Harold A. Wilson (physicist)


Dr Harold Albert Wilson FRS FRSE was an English physicist.

Early life

Wilson was born in York, the son of Albert William Wilson, a goods manager with the North British Railway. His mother, Anne Gill, was the daughter of a farmer and innkeeper from Topcliffe.
Wilson was educated at St Olave's Grammar School. He then studied Science Victoria University College in Leeds and then at University College, London, graduating BSc in 1896. He then went to Cambridge University and gained a BA and DSc.

Career

In 1896 he became a colleague of English physicist J. J. Thomson at Cambridge University, and performed one of the earliest measurements of the electron's charge. He was awarded his Doctor of Science degree from London in 1900, and was elected Fellow of Trinity College, Cambridge in October 1901. From 1901 to 1904, he held a James Clerk Maxwell fellowship at the Cavendish Laboratory. He became a lecturer in Physics at King's College London, then professor at the college in 1905. In 1906 he was elected a Fellow of the Royal Society of London.
In 1909 he accepted a role as professor of Physics at McGill University in Montreal in Canada, staying there three years.
He joined the Rice Institute located in Houston, Texas in 1912, becoming the first chair of the physics department.
He returned to Britain in 1924, spending a year at the University of Glasgow.
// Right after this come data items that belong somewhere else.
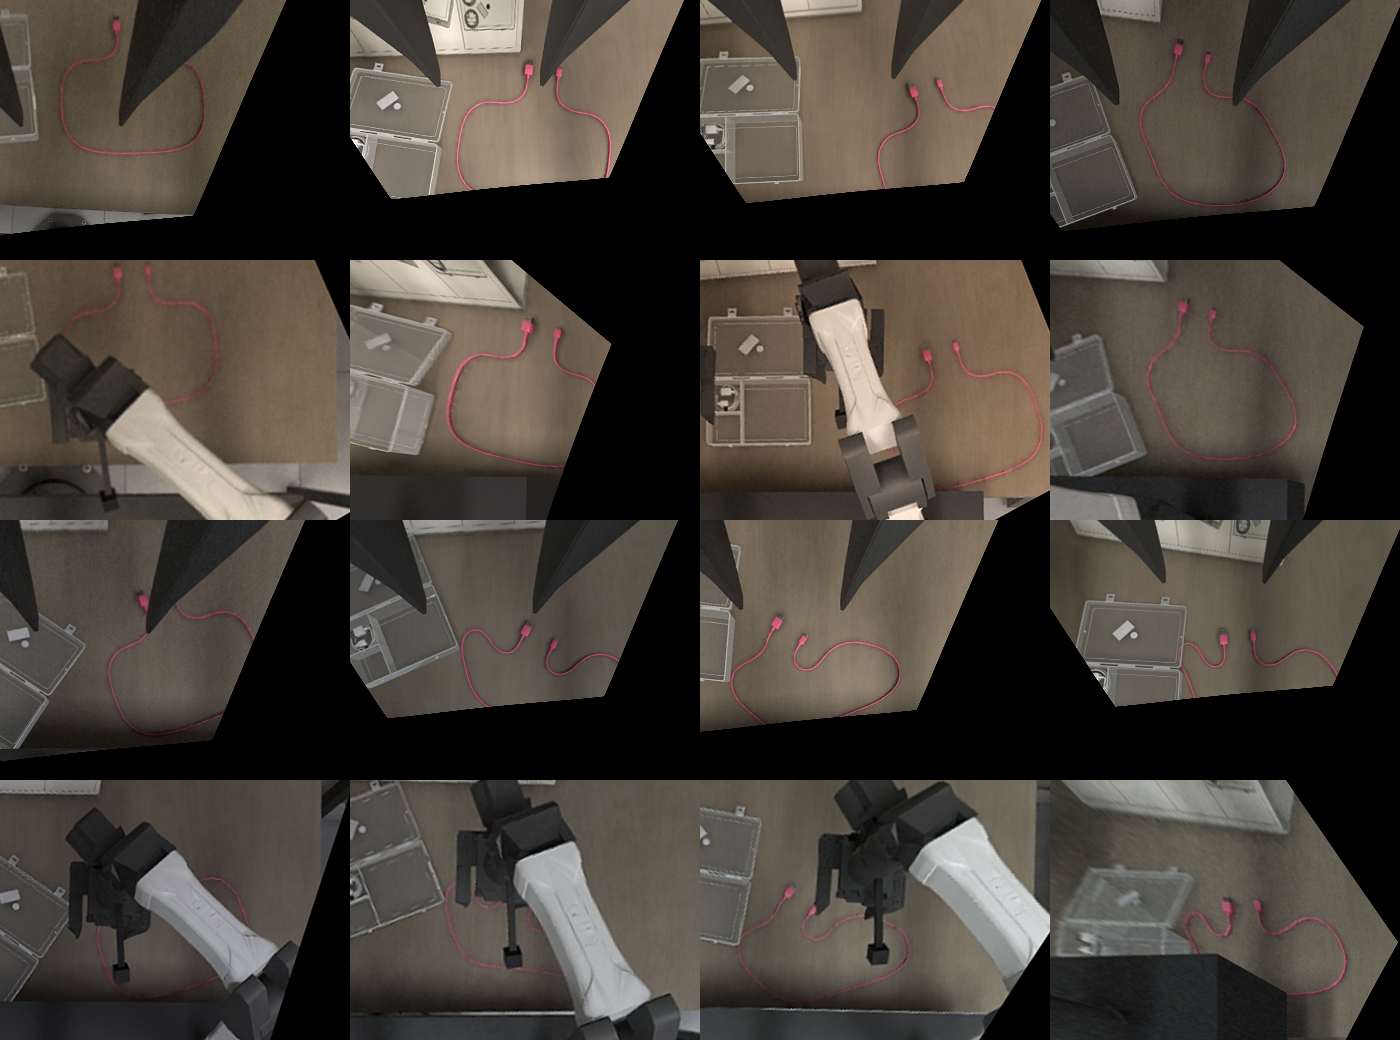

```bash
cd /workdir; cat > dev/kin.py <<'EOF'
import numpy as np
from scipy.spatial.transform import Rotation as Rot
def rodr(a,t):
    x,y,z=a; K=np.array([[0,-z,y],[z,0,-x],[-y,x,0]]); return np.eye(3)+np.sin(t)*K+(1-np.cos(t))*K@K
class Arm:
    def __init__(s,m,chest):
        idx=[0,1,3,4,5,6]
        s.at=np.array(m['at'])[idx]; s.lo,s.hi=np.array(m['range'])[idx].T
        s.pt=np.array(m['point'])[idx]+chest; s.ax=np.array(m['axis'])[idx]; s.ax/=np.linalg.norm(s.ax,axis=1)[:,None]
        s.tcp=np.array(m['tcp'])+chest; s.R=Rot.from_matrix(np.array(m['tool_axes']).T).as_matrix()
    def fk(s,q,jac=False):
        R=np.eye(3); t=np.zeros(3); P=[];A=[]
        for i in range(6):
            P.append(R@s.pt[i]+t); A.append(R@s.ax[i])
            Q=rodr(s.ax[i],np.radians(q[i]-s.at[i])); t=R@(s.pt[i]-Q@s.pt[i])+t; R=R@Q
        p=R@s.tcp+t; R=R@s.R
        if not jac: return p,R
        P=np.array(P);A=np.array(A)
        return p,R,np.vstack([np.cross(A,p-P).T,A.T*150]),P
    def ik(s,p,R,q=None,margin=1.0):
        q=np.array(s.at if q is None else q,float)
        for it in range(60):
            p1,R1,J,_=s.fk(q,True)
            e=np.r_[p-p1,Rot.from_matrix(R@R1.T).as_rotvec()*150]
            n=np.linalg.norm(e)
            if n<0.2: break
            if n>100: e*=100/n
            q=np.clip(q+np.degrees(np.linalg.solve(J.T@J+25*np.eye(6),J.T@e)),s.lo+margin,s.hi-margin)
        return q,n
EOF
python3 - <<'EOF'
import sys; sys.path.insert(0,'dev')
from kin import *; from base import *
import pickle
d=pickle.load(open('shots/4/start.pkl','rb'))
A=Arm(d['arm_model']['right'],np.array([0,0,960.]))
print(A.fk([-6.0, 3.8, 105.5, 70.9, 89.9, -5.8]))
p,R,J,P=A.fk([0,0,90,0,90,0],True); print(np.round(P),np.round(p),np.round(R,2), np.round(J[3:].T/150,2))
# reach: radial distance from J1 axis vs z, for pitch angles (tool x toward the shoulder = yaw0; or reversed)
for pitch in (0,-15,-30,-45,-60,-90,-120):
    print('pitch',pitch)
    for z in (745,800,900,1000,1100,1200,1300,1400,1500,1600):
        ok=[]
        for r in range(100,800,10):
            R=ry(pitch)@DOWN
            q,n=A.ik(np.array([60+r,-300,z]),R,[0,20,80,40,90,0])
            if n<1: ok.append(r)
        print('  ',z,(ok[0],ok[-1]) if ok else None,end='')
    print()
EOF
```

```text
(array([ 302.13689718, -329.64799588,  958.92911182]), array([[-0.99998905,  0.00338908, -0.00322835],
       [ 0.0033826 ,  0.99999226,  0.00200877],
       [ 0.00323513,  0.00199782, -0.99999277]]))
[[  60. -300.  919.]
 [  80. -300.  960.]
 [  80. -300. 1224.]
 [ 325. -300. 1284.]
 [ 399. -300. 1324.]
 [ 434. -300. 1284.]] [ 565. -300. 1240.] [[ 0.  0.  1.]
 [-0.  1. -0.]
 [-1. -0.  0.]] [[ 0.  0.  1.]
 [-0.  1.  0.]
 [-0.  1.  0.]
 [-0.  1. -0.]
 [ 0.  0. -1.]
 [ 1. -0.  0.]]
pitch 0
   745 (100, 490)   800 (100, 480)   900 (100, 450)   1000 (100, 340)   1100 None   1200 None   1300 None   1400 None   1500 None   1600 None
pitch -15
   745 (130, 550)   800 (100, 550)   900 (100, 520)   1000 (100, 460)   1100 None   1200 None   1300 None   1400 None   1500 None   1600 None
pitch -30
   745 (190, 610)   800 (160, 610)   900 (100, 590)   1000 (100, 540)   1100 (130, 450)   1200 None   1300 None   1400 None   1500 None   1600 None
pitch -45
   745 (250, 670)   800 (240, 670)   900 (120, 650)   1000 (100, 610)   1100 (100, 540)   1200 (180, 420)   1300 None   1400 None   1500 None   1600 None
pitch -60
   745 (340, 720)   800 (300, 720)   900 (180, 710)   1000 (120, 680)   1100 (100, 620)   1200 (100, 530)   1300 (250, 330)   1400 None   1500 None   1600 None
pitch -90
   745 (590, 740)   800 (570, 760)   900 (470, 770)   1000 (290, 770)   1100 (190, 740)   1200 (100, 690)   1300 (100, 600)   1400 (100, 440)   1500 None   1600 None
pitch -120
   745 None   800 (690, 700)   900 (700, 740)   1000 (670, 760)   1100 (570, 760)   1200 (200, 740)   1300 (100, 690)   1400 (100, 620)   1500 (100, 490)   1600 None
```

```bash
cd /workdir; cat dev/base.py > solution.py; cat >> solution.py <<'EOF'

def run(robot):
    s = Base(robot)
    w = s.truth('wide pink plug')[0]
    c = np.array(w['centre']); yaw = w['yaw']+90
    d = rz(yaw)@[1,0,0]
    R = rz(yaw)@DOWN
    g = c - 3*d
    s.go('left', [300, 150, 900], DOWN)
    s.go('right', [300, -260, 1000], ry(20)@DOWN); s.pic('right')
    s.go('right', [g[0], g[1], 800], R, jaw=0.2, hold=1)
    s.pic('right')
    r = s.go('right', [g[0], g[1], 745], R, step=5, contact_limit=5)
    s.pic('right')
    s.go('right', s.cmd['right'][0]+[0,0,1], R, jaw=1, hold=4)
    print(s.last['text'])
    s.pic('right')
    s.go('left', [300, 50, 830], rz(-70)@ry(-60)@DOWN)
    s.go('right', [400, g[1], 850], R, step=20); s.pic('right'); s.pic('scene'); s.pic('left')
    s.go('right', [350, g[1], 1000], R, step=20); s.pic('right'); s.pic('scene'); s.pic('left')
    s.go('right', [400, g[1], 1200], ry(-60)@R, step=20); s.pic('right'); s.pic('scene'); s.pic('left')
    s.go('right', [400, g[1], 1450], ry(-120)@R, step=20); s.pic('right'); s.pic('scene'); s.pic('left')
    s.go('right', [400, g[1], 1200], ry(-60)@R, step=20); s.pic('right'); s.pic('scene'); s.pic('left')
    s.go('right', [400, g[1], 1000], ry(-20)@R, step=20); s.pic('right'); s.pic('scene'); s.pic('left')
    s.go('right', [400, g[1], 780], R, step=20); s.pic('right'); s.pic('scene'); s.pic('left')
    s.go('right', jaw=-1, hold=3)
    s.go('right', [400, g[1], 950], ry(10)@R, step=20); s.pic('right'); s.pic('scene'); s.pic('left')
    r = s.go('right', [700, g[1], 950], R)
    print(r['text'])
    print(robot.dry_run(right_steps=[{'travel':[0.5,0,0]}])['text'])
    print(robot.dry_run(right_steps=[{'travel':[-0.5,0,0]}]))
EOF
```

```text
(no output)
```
In 1925 he was elected a Fellow of the Royal Society of Edinburgh. His proposers were Charles Glover Barkla, Frederick Orpen Bower, John Walter Gregory and Sir John Graham Kerr.
In 1925 he returned to Rice University in Houston and continued there until retiral in 1947.
He died in Houston on 13 October 1964.

Family

In 1912 he married Marjorie Patterson Smyth.
Harold had one sister, Lilian, who would marry Sir Owen W. Richardson.

Recognition

The Wilson Award at Rice University is named after him.